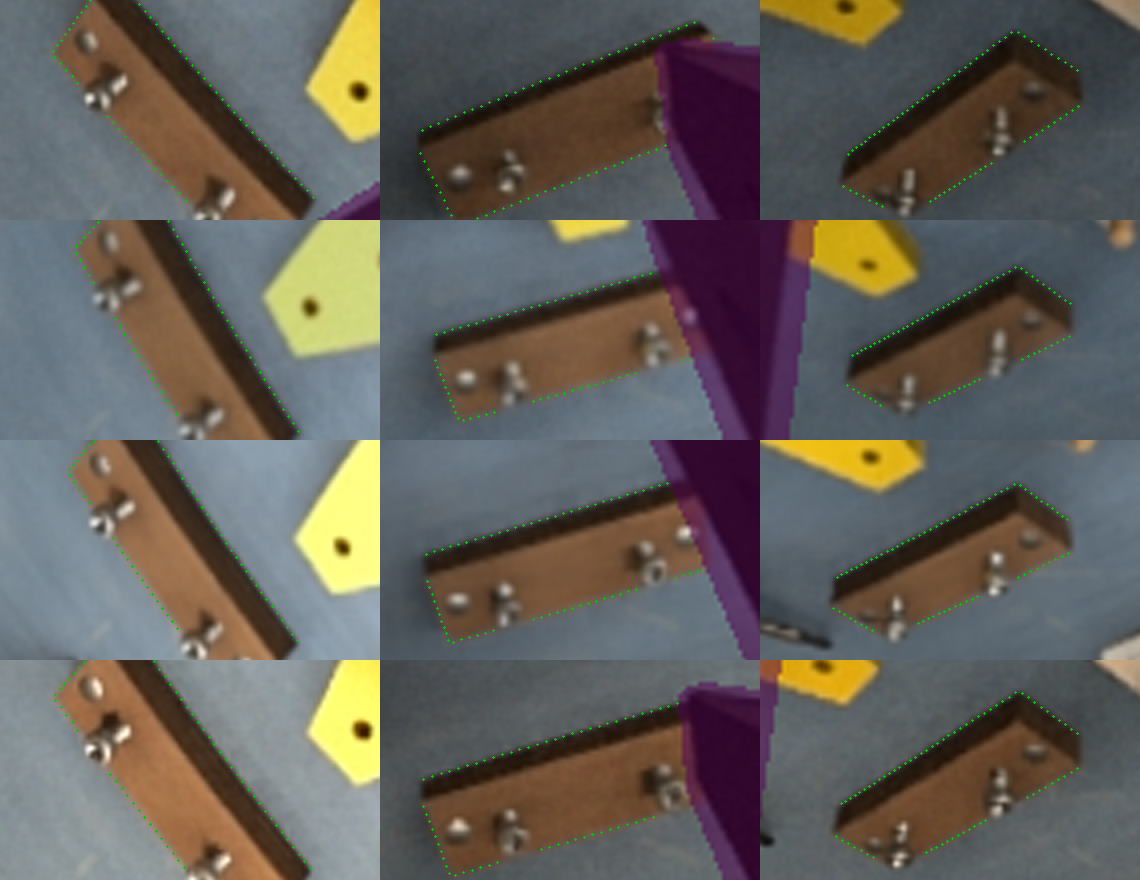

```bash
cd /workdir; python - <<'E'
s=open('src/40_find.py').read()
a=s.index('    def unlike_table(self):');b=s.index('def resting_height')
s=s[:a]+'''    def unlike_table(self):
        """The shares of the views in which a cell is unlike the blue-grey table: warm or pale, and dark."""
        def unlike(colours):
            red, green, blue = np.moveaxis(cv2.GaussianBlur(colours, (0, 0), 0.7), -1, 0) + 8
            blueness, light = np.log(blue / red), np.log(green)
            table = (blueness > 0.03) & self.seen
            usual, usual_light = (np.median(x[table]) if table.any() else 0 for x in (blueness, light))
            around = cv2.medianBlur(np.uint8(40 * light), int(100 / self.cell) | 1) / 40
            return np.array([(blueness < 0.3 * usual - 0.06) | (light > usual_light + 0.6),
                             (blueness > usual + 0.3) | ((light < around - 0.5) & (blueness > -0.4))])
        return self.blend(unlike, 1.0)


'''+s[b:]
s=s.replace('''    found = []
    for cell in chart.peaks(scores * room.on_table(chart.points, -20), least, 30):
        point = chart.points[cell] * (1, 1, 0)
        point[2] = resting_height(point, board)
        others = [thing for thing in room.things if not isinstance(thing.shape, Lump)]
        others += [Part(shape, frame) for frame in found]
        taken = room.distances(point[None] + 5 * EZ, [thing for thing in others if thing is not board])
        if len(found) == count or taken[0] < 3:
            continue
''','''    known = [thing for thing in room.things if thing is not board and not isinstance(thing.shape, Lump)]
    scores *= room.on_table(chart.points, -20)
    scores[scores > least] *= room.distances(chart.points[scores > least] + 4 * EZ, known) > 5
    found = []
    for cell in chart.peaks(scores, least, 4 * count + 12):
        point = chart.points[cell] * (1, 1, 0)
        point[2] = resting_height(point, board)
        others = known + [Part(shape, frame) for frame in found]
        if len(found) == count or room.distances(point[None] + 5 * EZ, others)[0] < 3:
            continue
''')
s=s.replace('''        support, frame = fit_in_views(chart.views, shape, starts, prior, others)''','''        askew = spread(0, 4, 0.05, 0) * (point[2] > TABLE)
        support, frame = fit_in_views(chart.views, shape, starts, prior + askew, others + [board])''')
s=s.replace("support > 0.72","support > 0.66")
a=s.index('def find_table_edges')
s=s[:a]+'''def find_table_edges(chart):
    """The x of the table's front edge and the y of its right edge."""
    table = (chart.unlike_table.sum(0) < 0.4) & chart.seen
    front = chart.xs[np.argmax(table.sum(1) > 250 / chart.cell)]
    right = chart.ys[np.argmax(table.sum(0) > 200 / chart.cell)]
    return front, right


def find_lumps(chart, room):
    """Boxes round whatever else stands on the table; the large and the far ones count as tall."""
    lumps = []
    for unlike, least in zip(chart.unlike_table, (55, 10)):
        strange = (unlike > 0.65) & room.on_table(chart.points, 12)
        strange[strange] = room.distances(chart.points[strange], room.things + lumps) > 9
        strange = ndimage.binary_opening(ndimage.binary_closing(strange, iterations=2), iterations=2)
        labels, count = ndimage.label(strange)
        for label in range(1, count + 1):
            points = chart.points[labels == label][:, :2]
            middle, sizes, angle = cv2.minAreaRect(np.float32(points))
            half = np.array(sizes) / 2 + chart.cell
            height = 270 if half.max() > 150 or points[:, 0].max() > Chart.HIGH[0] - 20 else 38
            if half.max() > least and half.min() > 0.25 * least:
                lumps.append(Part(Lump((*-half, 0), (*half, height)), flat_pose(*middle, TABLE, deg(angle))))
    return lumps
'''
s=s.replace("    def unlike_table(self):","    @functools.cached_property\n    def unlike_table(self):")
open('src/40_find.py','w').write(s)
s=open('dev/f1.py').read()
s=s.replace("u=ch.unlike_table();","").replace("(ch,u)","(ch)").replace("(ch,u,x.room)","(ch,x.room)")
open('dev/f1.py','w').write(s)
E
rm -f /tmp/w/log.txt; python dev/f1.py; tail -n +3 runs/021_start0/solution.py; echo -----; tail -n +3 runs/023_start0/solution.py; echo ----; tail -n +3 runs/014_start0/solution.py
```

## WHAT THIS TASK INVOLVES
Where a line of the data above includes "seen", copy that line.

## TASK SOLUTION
            table = (blueness > 0.03) & self.seen
    table = (chart.unlike_table.sum(0) < 0.4) & chart.seen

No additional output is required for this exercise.